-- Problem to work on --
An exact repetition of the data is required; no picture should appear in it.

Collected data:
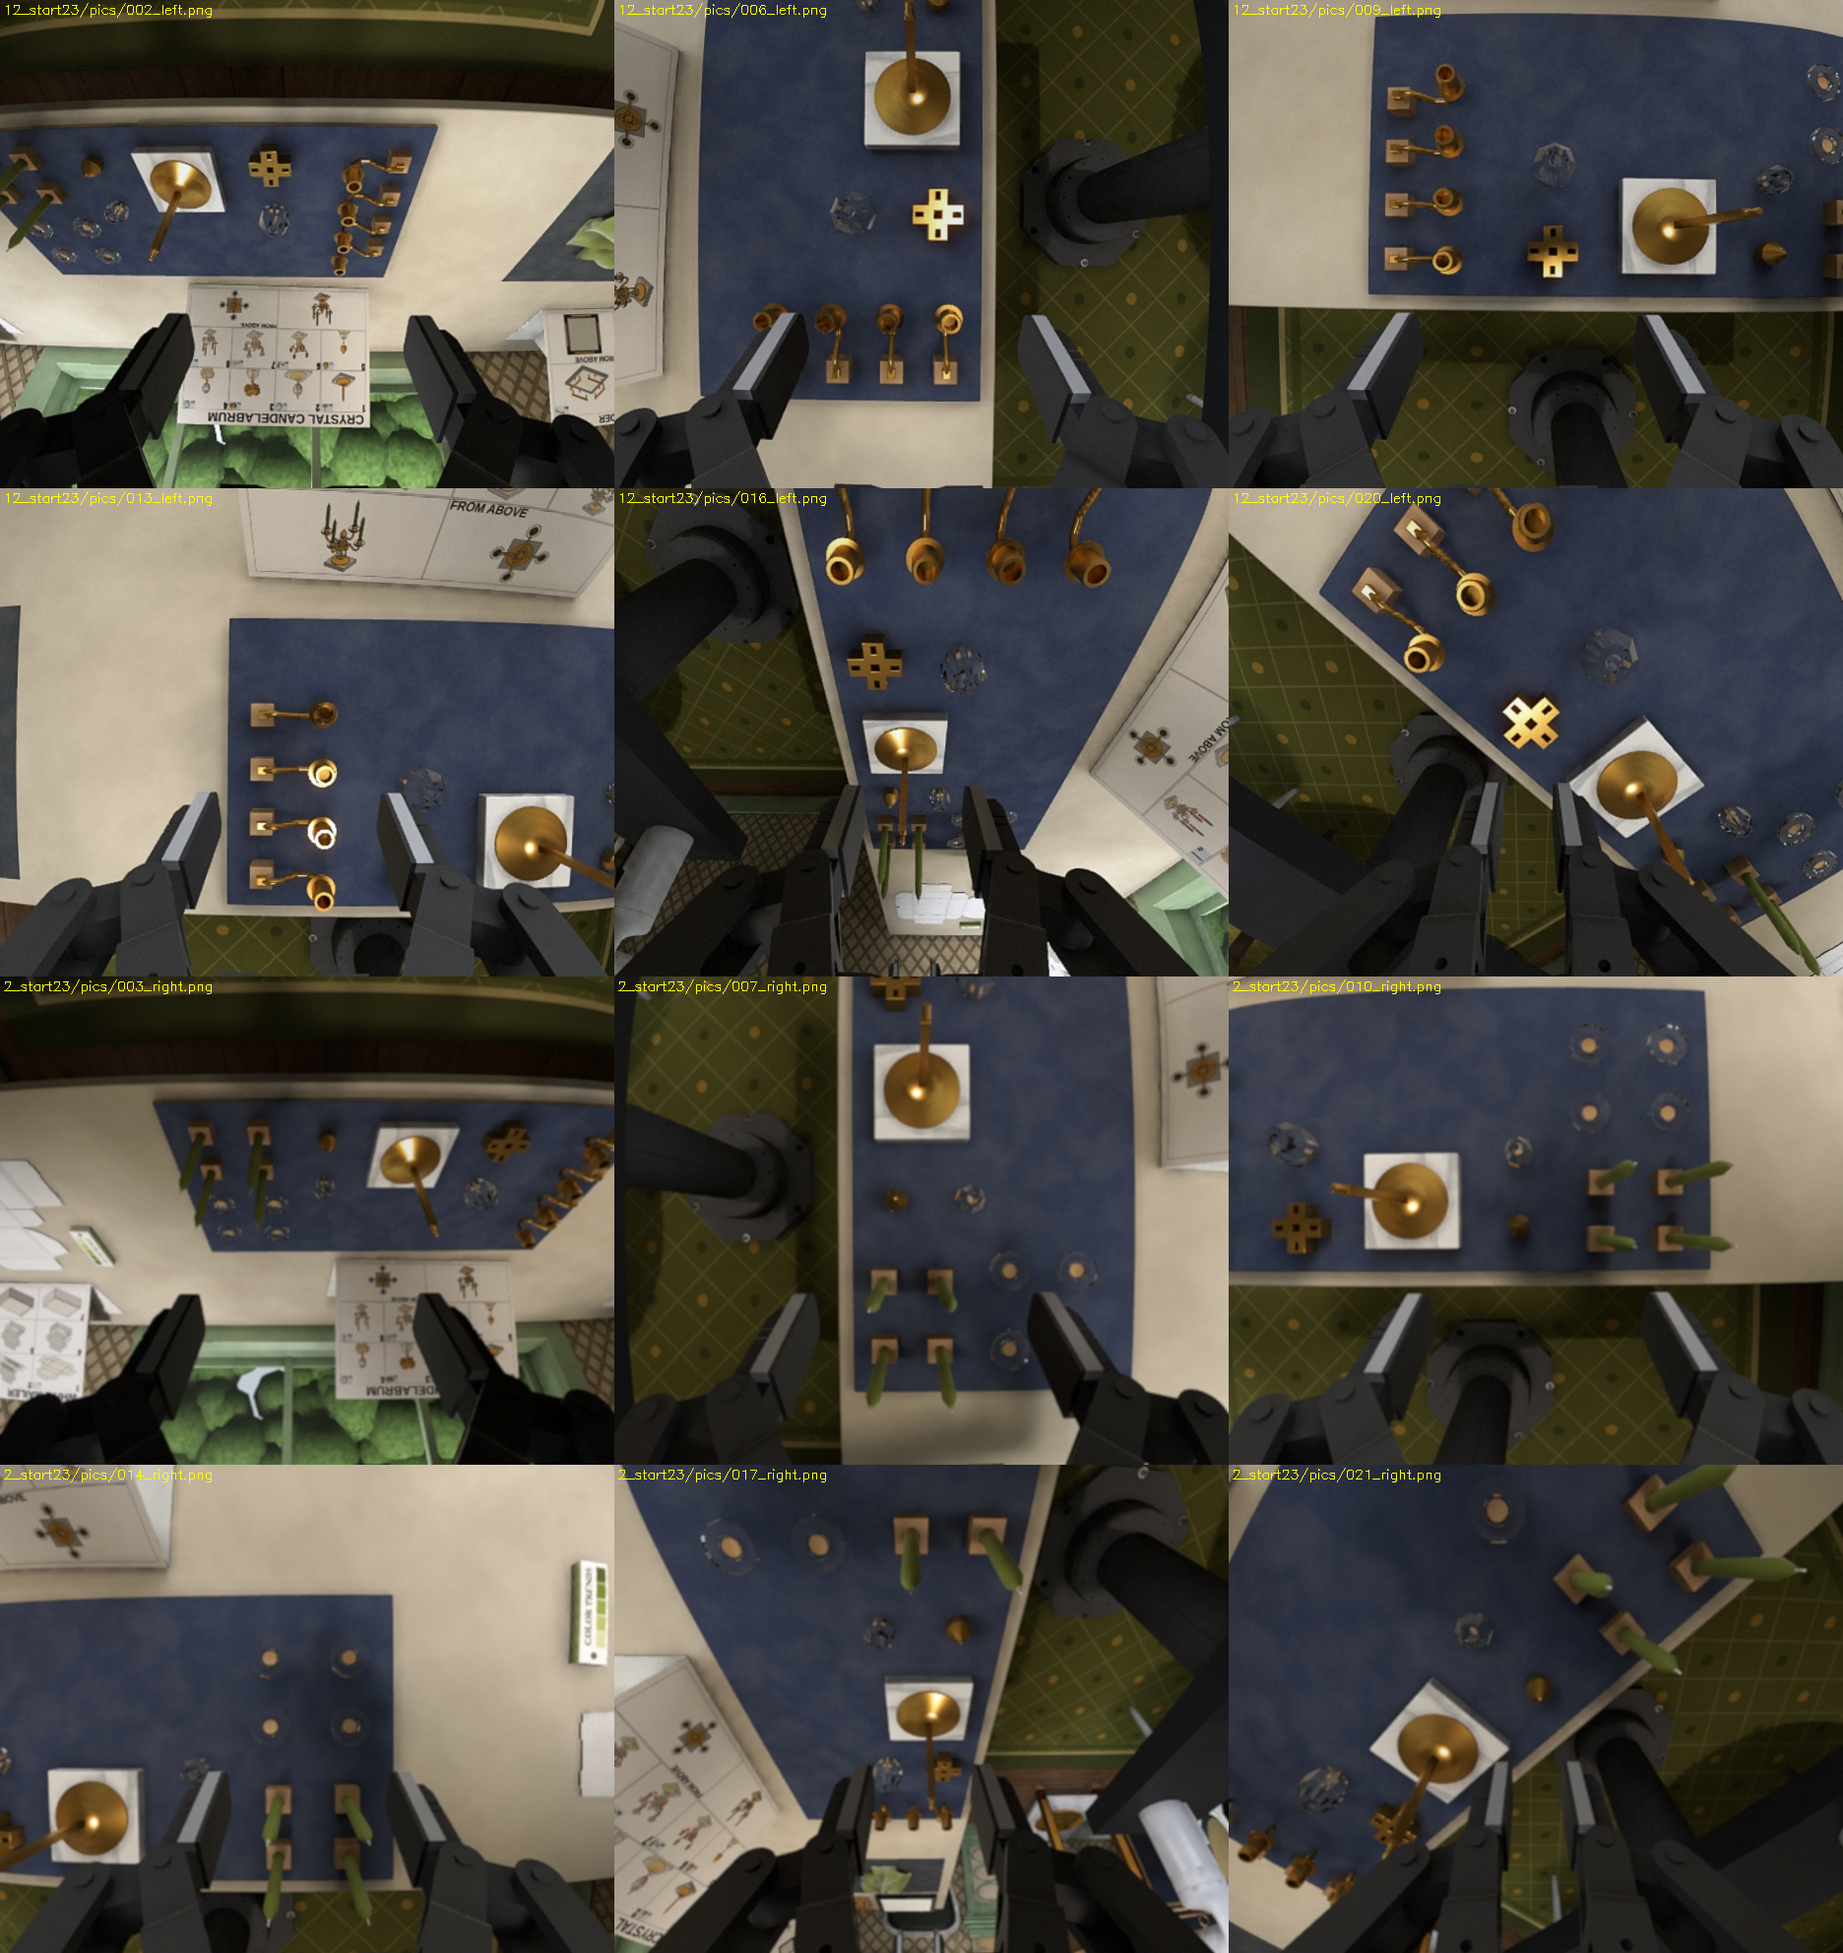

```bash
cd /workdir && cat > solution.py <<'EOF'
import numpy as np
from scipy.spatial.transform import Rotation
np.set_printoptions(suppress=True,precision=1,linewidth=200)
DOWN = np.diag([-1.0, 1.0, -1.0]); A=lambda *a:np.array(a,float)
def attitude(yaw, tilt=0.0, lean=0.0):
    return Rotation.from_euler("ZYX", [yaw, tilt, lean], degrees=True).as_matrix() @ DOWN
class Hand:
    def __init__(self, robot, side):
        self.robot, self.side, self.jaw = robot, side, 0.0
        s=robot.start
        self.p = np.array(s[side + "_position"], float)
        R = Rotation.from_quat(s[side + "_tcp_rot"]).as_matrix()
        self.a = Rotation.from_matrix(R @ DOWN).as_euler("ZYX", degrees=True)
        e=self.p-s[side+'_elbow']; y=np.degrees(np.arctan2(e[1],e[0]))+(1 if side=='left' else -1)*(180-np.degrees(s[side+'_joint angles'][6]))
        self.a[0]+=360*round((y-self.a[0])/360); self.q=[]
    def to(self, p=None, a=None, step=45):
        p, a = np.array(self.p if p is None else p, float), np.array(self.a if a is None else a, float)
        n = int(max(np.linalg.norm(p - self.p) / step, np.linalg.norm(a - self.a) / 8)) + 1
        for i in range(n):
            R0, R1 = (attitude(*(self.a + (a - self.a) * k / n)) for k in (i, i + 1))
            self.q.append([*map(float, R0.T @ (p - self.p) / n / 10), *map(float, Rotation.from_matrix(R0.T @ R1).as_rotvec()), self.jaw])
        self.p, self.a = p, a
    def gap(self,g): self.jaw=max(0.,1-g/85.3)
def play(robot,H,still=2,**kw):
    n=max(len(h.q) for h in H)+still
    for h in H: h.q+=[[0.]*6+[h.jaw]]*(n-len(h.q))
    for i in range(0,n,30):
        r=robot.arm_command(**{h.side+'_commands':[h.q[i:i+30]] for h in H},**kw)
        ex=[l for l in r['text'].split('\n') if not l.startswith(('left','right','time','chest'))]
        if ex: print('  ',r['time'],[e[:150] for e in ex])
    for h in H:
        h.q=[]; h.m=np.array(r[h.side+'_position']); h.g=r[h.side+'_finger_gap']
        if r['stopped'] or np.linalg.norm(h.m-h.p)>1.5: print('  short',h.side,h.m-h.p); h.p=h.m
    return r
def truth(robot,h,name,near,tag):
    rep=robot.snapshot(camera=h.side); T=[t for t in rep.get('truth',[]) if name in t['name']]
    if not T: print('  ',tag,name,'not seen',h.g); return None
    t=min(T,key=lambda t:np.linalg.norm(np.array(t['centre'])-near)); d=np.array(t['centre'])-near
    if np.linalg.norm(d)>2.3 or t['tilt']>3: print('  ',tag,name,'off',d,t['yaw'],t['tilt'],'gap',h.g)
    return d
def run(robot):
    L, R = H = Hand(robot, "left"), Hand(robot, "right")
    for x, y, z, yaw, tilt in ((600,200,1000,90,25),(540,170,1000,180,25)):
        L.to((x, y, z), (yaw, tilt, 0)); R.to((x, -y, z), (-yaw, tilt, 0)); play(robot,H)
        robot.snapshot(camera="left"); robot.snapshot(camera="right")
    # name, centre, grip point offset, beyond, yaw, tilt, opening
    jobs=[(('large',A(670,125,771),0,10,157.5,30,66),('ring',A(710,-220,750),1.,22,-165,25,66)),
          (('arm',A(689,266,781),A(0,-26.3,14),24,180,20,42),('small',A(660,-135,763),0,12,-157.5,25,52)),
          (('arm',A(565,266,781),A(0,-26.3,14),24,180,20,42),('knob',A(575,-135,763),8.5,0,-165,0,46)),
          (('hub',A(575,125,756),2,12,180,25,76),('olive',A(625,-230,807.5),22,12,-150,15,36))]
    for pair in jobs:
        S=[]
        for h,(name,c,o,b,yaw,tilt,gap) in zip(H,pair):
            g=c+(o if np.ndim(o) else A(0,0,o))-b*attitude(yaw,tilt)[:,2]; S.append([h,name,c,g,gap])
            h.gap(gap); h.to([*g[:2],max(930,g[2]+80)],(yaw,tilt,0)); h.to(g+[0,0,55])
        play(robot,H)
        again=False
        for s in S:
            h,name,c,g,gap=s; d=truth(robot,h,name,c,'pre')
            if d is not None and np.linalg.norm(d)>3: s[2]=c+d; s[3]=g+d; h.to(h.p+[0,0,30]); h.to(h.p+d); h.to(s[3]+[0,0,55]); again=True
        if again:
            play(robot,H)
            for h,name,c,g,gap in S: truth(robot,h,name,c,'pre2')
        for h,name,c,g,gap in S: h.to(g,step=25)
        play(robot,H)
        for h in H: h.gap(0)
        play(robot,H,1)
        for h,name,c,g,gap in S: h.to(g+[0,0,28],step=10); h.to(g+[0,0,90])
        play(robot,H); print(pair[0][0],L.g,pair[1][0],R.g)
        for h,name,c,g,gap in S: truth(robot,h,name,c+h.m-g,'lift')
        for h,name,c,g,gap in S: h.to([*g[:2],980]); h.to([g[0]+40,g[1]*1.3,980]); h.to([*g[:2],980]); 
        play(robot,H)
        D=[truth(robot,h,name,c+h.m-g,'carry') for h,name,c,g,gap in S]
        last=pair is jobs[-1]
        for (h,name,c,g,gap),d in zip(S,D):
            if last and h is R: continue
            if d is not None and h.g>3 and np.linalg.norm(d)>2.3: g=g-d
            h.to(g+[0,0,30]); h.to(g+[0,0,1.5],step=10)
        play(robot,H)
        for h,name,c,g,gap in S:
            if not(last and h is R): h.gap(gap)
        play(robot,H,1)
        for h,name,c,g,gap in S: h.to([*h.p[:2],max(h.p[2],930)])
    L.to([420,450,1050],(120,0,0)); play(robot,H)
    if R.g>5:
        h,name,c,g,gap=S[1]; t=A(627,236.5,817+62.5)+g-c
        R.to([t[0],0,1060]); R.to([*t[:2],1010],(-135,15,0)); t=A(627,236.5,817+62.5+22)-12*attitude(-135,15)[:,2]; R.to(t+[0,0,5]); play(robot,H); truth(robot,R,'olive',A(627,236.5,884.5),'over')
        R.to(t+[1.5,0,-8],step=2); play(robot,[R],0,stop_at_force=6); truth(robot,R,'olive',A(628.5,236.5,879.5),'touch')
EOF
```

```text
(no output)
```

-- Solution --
```bash
cd /workdir && cat > solution.py <<'EOF'
import numpy as np
from scipy.spatial.transform import Rotation
np.set_printoptions(suppress=True,precision=1,linewidth=200)
DOWN = np.diag([-1.0, 1.0, -1.0]); A=lambda *a:np.array(a,float)
def attitude(yaw, tilt=0.0, lean=0.0):
    return Rotation.from_euler("ZYX", [yaw, tilt, lean], degrees=True).as_matrix() @ DOWN
class Hand:
    def __init__(self, robot, side):
        self.robot, self.side, self.jaw = robot, side, 0.0
        s=robot.start
        self.p = np.array(s[side + "_position"], float)
        R = Rotation.from_quat(s[side + "_tcp_rot"]).as_matrix()
        self.a = Rotation.from_matrix(R @ DOWN).as_euler("ZYX", degrees=True)
        e=self.p-s[side+'_elbow']; y=np.degrees(np.arctan2(e[1],e[0]))+(1 if side=='left' else -1)*(180-np.degrees(s[side+'_joint angles'][6]))
        self.a[0]+=360*round((y-self.a[0])/360); self.q=[]
    def to(self, p=None, a=None, step=45):
        p, a = np.array(self.p if p is None else p, float), np.array(self.a if a is None else a, float)
        n = int(max(np.linalg.norm(p - self.p) / step, np.linalg.norm(a - self.a) / 8)) + 1
        for i in range(n):
            R0, R1 = (attitude(*(self.a + (a - self.a) * k / n)) for k in (i, i + 1))
            self.q.append([*map(float, R0.T @ (p - self.p) / n / 10), *map(float, Rotation.from_matrix(R0.T @ R1).as_rotvec()), self.jaw])
        self.p, self.a = p, a
    def gap(self,g): self.jaw=max(0.,1-g/85.3)
def play(robot,H,still=2,**kw):
    n=max(len(h.q) for h in H)+still
    for h in H: h.q+=[[0.]*6+[h.jaw]]*(n-len(h.q))
    for i in range(0,n,30):
        r=robot.arm_command(**{h.side+'_commands':[h.q[i:i+30]] for h in H},**kw)
        ex=[l for l in r['text'].split('\n') if not l.startswith(('left','right','time','chest'))]
        if ex: print('  ',r['time'],[e[:150] for e in ex])
    for h in H:
        h.q=[]; h.m=np.array(r[h.side+'_position']); h.g=r[h.side+'_finger_gap']
        if r['stopped'] or np.linalg.norm(h.m-h.p)>1.5: print('  short',h.side,h.m-h.p); h.p=h.m
    return r
def truth(robot,h,name,near,tag):
    rep=robot.snapshot(camera=h.side); T=[t for t in rep.get('truth',[]) if name in t['name']]
    if not T: print('  ',tag,name,'not seen',h.g); return None
    t=min(T,key=lambda t:np.linalg.norm(np.array(t['centre'])-near)); d=np.array(t['centre'])-near
    if np.linalg.norm(d)>2.3 or t['tilt']>3: print('  ',tag,name,'off',d,t['yaw'],t['tilt'],'gap',h.g)
    return d
def run(robot):
    L, R = H = Hand(robot, "left"), Hand(robot, "right")
    for x, y, z, yaw, tilt in ((600,200,1000,90,25),(540,170,1000,180,25)):
        L.to((x, y, z), (yaw, tilt, 0)); R.to((x, -y, z), (-yaw, tilt, 0)); play(robot,H)
        robot.snapshot(camera="left"); robot.snapshot(camera="right")
    # name, centre, grip point offset, beyond, yaw, tilt, opening
    jobs=[(('large',A(670,125,771),0,10,157.5,30,66),('ring',A(710,-220,750),1.,22,-165,25,66)),
          (('arm',A(689,266,781),A(0,-26.3,14),24,180,20,42),('small',A(660,-135,763),0,12,-157.5,25,52)),
          (('arm',A(565,266,781),A(0,-26.3,14),24,180,20,42),('knob',A(575,-135,763),8.5,0,-165,0,46)),
          (('hub',A(575,125,756),2,12,180,25,76),('olive',A(625,-230,807.5),22,12,-150,15,36))]
    for pair in jobs:
        S=[]
        for h,(name,c,o,b,yaw,tilt,gap) in zip(H,pair):
            g=c+(o if np.ndim(o) else A(0,0,o))-b*attitude(yaw,tilt)[:,2]; S.append([h,name,c,g,gap])
            h.gap(gap); h.to([*g[:2],max(930,g[2]+80)],(yaw,tilt,0)); h.to(g+[0,0,55])
        play(robot,H)
        again=False
        for s in S:
            h,name,c,g,gap=s; d=truth(robot,h,name,c,'pre')
            if d is not None and np.linalg.norm(d)>3: s[2]=c+d; s[3]=g+d; h.to(h.p+[0,0,30]); h.to(h.p+d); h.to(s[3]+[0,0,55]); again=True
        if again:
            play(robot,H)
            for h,name,c,g,gap in S: truth(robot,h,name,c,'pre2')
        for h,name,c,g,gap in S: h.to(g,step=25)
        play(robot,H)
        for h in H: h.gap(0)
        play(robot,H,1)
        for h,name,c,g,gap in S: h.to(g+[0,0,28],step=10); h.to(g+[0,0,90])
        play(robot,H); print(pair[0][0],L.g,pair[1][0],R.g)
        for h,name,c,g,gap in S: truth(robot,h,name,c+h.m-g,'lift')
        for h,name,c,g,gap in S: h.to([*g[:2],980]); h.to([g[0]+40,g[1]*1.3,980]); h.to([*g[:2],980]); 
        play(robot,H)
        D=[truth(robot,h,name,c+h.m-g,'carry') for h,name,c,g,gap in S]
        last=pair is jobs[-1]
        for (h,name,c,g,gap),d in zip(S,D):
            if last and h is R: continue
            if d is not None and h.g>3 and np.linalg.norm(d)>2.3: g=g-d
            h.to(g+[0,0,30]); h.to(g+[0,0,1.5],step=10)
        play(robot,H)
        for h,name,c,g,gap in S:
            if not(last and h is R): h.gap(gap)
        play(robot,H,1)
        for h,name,c,g,gap in S: h.to([*h.p[:2],max(h.p[2],930)])
    L.to([420,450,1050],(120,0,0)); play(robot,H)
    if R.g>5:
        h,name,c,g,gap=S[1]; t=A(627,236.5,817+62.5)+g-c
        R.to([t[0],0,1060]); R.to([*t[:2],1010],(-135,15,0)); t=A(627,236.5,817+62.5+22)-12*attitude(-135,15)[:,2]; R.to(t+[0,0,5]); play(robot,H); truth(robot,R,'olive',A(627,236.5,884.5),'over')
        R.to(t+[1.5,0,-8],step=2); play(robot,[R],0,stop_at_force=6); truth(robot,R,'olive',A(628.5,236.5,879.5),'touch')
EOF
```

```text
(no output)
```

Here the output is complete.